Product Decsription:
"I bought a car. Turned out to be an alien robot. Who knew?" deadpans Sam Witwicky, hero and human heart of Michael Bay's rollicking robot-smackdown fest, Transformers. Witwicky (the sweetly nerdy Shia LaBeouf, channeling a young John Cusack) is the perfect counterpoint to the nearly nonstop exhilarating action. The plot is simple: an alien civil war (the Autobots vs. the evil Decepticons) has spilled onto Earth, and young Sam is caught in the fray by his newly purchased souped-up Camaro. Which has a mind--and identity, as a noble-warrior robot named Bumblebee--of its own. The effects, especially the mind-blowing transformations of the robots into their earthly forms and back again, are stellar.
Fans of the earlier film and TV series will be thrilled at this cutting-edge incarnation, but this version should please all fans of high-adrenaline action.
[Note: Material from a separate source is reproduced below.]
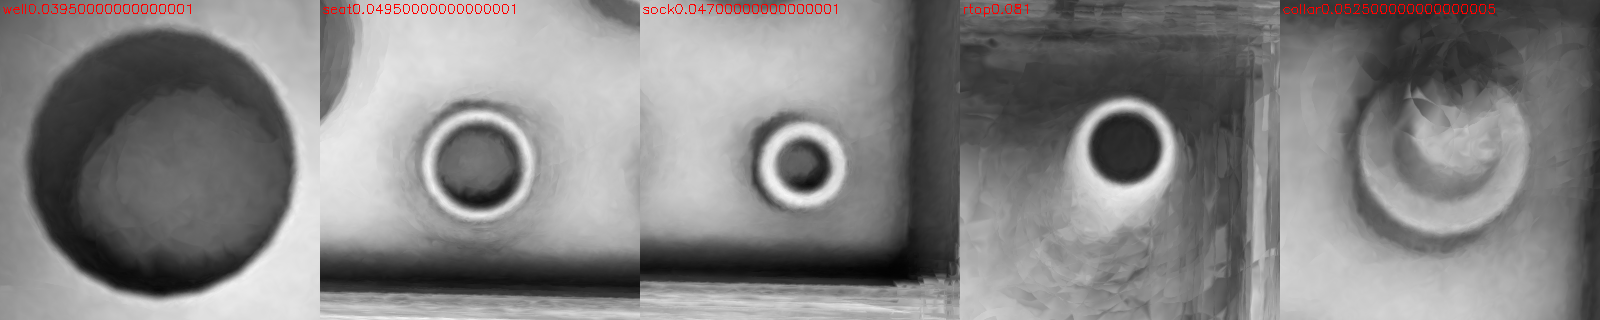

Director Bay gleefully salts the movie with homages to pop-culture touchstones like Raiders of the Lost Ark, King Kong, and the early technothriller WarGames. The actors, though clearly all supporting those kickass robots, are uniformly on-target, including the dashing Josh Duhamel as a U.S. Army sergeant fighting an enemy he never anticipated; Jon Voight, as a tough yet sympathetic Secretary of Defense in over his head; and John Turturro, whose special agent manages to be confidently unctuous, even stripped to his undies. But the film belongs to Bumblebee, Optimus Prime, and the dastardly Megatron--and the wicked stunts they collide in all over the globe. Long live Transformers!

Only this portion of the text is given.